Take a data-first and use-case driven approach to understanding machine learning and deep learning concepts with Low-Code AI. This hands-on guide presents three problem-focused ways to learn ML: no code using AutoML, low-code using BigQuery ML, and custom code using scikit-learn and Keras. You'll learn key ML concepts by using real-world datasets with realistic problems.

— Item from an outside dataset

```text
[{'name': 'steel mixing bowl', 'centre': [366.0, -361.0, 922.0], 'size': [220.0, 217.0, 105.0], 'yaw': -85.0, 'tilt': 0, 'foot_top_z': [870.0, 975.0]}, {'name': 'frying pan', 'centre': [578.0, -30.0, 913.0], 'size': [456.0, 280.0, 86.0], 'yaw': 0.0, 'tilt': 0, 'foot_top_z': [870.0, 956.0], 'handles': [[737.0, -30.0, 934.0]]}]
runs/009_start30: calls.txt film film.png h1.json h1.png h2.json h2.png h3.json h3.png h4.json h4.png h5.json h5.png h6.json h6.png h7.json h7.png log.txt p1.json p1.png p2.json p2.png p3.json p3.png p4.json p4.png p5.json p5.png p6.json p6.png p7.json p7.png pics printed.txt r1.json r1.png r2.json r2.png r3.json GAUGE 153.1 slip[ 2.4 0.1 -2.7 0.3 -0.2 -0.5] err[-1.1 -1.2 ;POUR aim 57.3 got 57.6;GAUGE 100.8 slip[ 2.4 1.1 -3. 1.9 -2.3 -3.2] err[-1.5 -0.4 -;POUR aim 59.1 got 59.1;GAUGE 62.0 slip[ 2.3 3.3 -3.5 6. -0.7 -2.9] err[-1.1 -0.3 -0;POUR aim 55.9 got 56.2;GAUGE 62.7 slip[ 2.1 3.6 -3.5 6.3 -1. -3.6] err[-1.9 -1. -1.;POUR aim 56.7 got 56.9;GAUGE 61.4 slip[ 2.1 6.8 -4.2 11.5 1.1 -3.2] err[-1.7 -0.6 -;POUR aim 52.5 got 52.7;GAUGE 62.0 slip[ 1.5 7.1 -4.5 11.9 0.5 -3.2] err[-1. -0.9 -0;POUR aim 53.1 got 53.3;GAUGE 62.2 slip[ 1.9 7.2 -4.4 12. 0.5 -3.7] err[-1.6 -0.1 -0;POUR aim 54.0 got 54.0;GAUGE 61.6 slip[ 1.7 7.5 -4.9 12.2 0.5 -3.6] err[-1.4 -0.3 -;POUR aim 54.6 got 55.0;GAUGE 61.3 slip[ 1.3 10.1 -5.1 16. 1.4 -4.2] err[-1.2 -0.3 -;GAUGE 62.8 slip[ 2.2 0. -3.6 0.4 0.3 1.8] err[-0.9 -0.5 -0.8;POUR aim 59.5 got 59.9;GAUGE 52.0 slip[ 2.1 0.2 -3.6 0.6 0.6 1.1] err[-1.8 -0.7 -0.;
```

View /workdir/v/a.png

Business and data analysts get a project-based introduction to ML/AI using a detailed, data-driven approach: loading and analyzing data, feeding data into an ML model; building, training, and testing; and deploying the model into production. Authors Michael Abel and Gwendolyn Stripling show you how to build machine learning models for retail, healthcare, financial services, energy, and telecommunications.

You'll learn how to:

  • Distinguish structured and unstructured data and understand the different challenges they present
  • Visualize and analyze data
  • Preprocess data for input into a machine learning model
  • Differentiate between the regression and classification supervised learning models
  • Compare different machine learning model types and architectures, from no code to low-code to custom training
  • Design, implement, and tune ML models
  • Export data to a GitHub repository for data management and governance

商品描述(中文翻譯)

採用以數據為先和用例驅動的方法來理解機器學習和深度學習概念,使用低代碼人工智慧。本實用指南提供三種以問題為中心的學習機器學習(ML)的方法:無代碼使用 AutoML、低代碼使用 BigQuery ML,以及自定義代碼使用 scikit-learn 和 Keras。您將通過使用現實世界的數據集和真實問題來學習關鍵的機器學習概念。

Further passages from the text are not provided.